LPOJunior Artists

The London Philharmonic Orchestra has expanded its LPO Junior Artists programme, adding a new strand for younger students from communities under-represented in professional UK orchestras.

Supported by a grant of £30,000 over three years from the Andrew Lloyd Webber Foundation, LPO Junior Artists: Overture aims to inspire younger musicians and their families, helping them access musical training and opportunities and signpost next steps. The initiative will offer students aged 11-14 years the opportunity to meet the Orchestra, develop their skills and build their understanding of progression routes available to them. Planned activities for this new strand include three Overture Weekend Days in Brighton and London.

The new strand will allow the LPO Junior Artists scheme to reach more musicians from under-represented communities; these include under-represented racial, ethnic or socio-economic backgrounds, as well as players with disabilities.

The pilot phase of the LPO Junior Artists programme, which ran between January and June 2017, saw eight young people aged between 15 and 19 offered four individual lessons with their LPO mentors, a mock audition with feedback from LPO musicians, and rehearsal and concert visits.
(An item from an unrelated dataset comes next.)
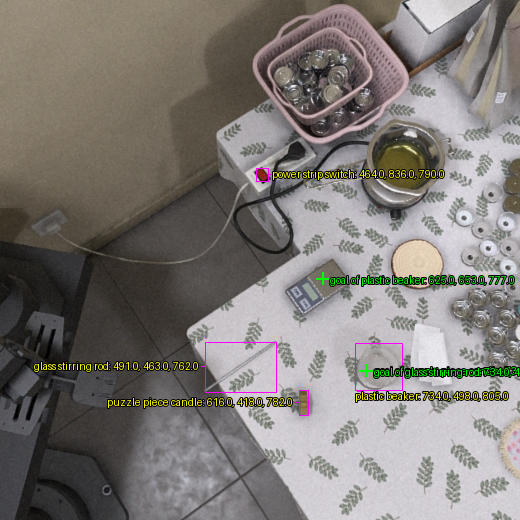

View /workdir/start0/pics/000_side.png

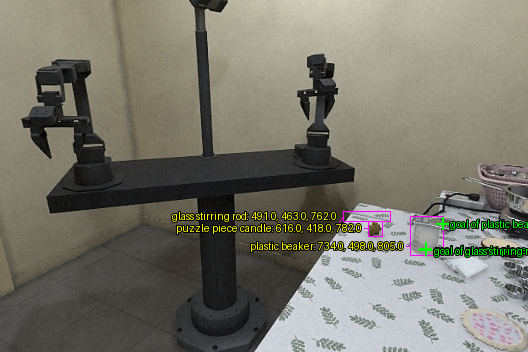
The Junior Artists also took part in three Insight sessions: one on the orchestral profession (led by LPO musicians), one on conservatoires and other higher training routes, and one on solo performance. Three skills development sessions focused on communication and confidence, practice and motivation, and working in primary schools.

To continue the programme, the LPO has asked music services, junior conservatoires and teachers across London to nominate talented young musicians to audition. Eight Junior Artists have now been recruited for the 2017/18 programme.

Timothy Walker, chief executive and artistic director of the LPO, described the first year of the programme as ‘a tremendous success’, adding: ‘It has been wonderful to witness the enthusiasm and passion of the young musicians involved. It is vital that the London Philharmonic Orchestra provides pathways into the profession for talented young players from all backgrounds.’